Ее столь же скоропалительный, сколь и внезапный уход потряс нас и поверг в неописуемое изумление.
Нам пришлось долго копаться в памяти, ослабленной этим ударом, чтобы припомнить кое-какие предзнаменования, зачастую связанные с одеждой, и убедиться, что смертельный удар был отнюдь не внезапным, а готовился загодя.
Два месяца назад Лю сообщил мне, что Портнишечка по рисунку, который она отыскала в «Мадам Бовари», сшила себе бюстгальтер. Я тогда еще заметил, что это первый предмет женского белья, который достоин того, чтобы войти в анналы горы Небесный Феникс.
— У нее новый пунктик, — сказал Лю. — Она хочет быть похожей на девушку из города. Обрати внимание, она теперь подражает нашему выговору.
Изготовление бюстгальтера мы сочли невинным кокетством молоденькой девушки, но не могу понять, как мы могли не обратить внимания на две других ее обновки, хотя ни одна из них, ну никак, не могла ей пригодиться в горах. Во-первых, она наложила руку на мой китель, как у председателя Мао, китель с золотыми пуговицами на рукавах, который я надевал один-единственный раз во время визита к мельнику. Она его перешила, укоротила и превратила в женский, сохранив тем не менее в фасоне нечто от мужского, к примеру, четыре кармана и воротник. Одеяние получилось просто восхитительное, но пригодное для ношения только в большом городе. Кроме того, она попросила отца купить ей в магазине в Юнчжэне пару теннисок безукоризненной белизны. То есть цвета, не способного более трех дней противостоять здешней вездесущей грязи.

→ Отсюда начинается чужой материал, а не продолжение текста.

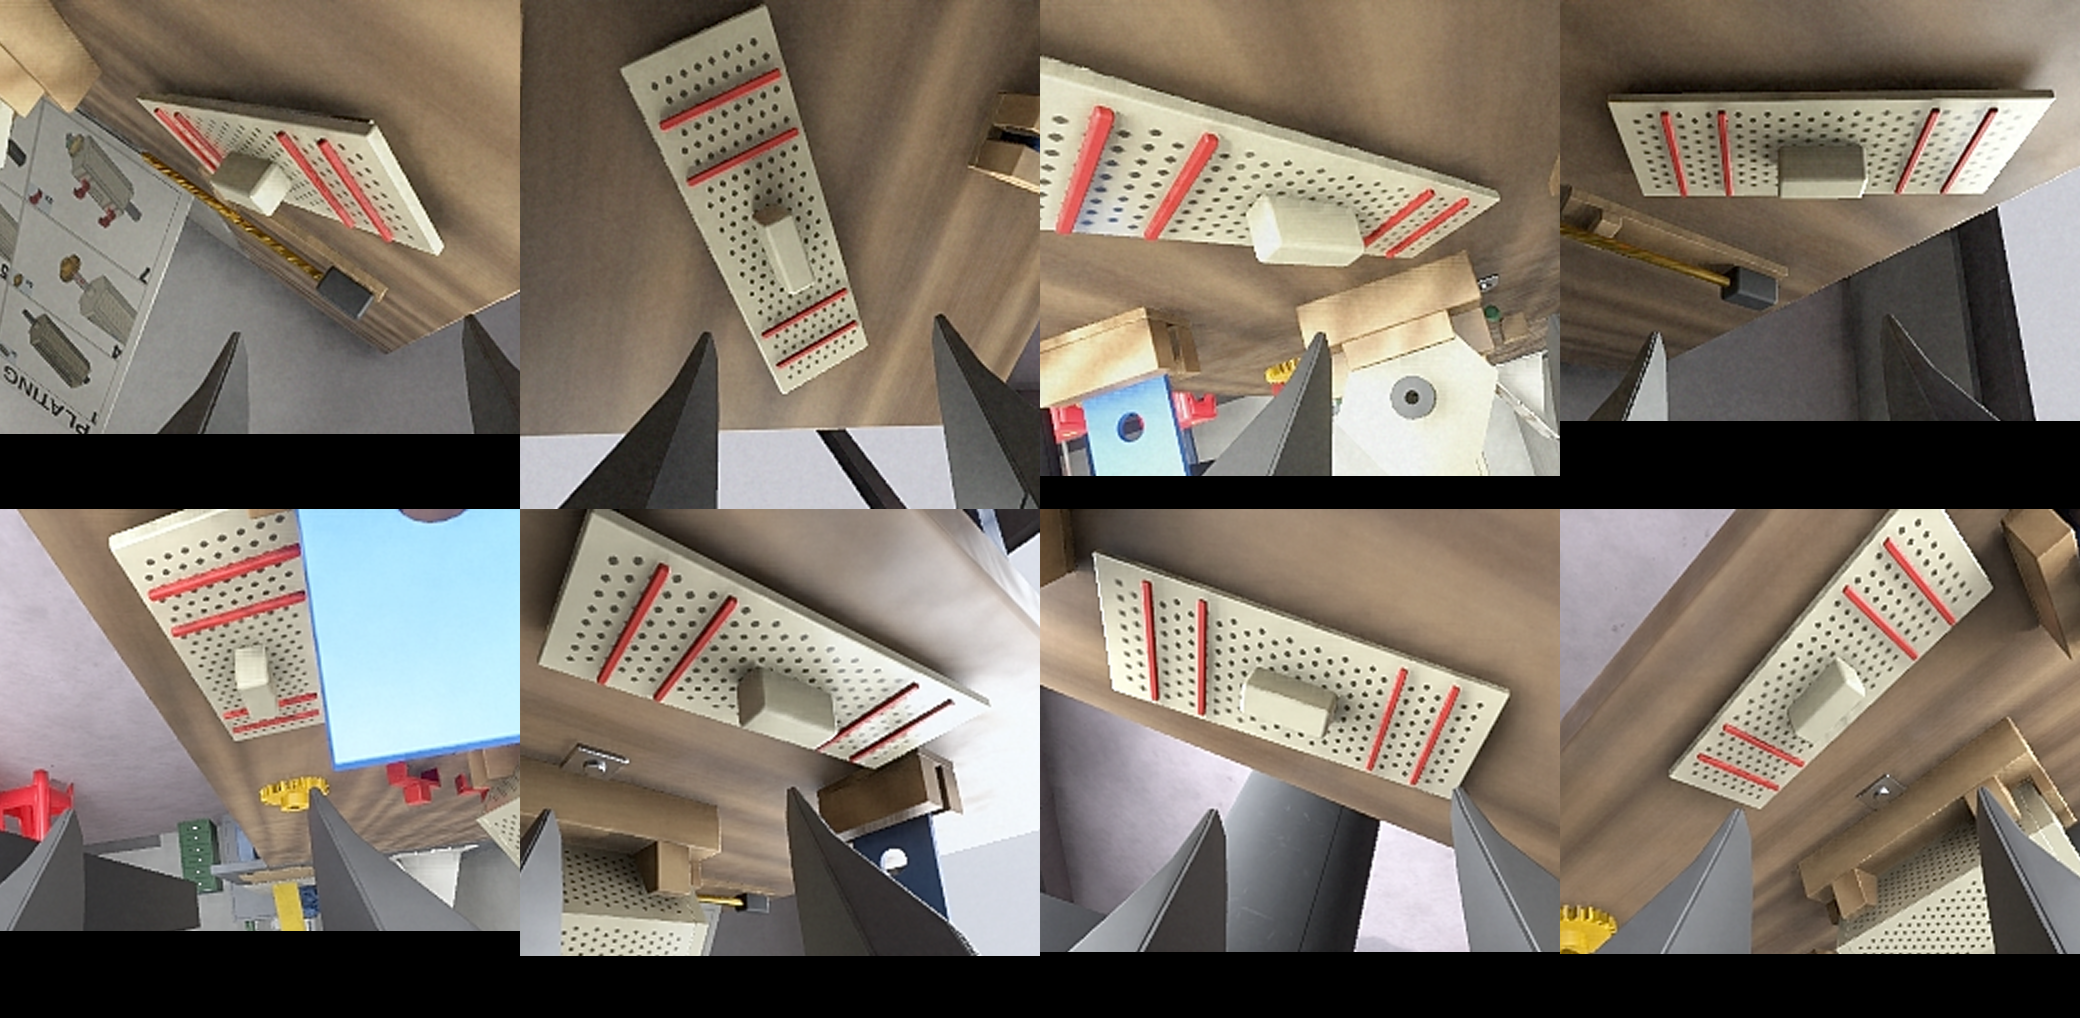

А еще я вспоминаю западный Новый год. У нас в стране это даже не праздник, а просто общий день отдыха. Мы с Лю, как обычно, пришли к ней. И я, признаюсь, не узнал ее. Войдя в дом, я решил, что перед нами старшеклассница из города. Исчезла привычная длинная коса, завязанная красной лентой, вместо нее мы увидели короткую прическу до ушей, немножко изменившую ее тип красоты и сделавшую из Портнишечки современную молодую девушку. Она как раз кончала перешивать партийный китель. Лю безумно обрадовался ее нежданному преображению. Радость его достигла апогея во время примерки нового портновского шедевра; строгий, мужской фасон кителя, новая прическа, безукоризненно белые тенниски, сменившие скромные тапочки, придали Портнишечке элегантности с неким привкусом новой, незнакомой чувственности, возвещая о том, что больше не существует чуть неуклюжей молоденькой крестьяночки. Видя ее до такой степени изменившейся, Лю был преисполнен счастья художника, созерцающего свое завершенное творение. Он шепнул мне на ухо:
— Как видишь, несколько месяцев чтения не пропали зря.
Последствия этого преображения, этого перевоспитания по Бальзаку неосознанно для нас уже таились в словах Лю, однако нас это не насторожило. Может, нас усыпила самодостаточность? А может, мы переоценивали силу любви? Или же просто-напросто мы не постигли главного в романах, которые читали ей?
Февральским утром накануне безумной ночи аутодафе мы с Лю на буйволах, каждый на своем, пахали кукурузное поле, которое на этот раз решено было пустить под рис. Часов около десяти нас позвали жители деревни, мы прервали пахоту и отправились к нашей хижине, где нас поджидал старый портной.
Его нежданное прибытие без швейной машины мы и без того уже сочли дурным знаком, но когда увидели его осунувшееся, посуровевшее лицо, на котором появились новые морщины, его всклокоченные волосы, нам стало по-настоящему страшно.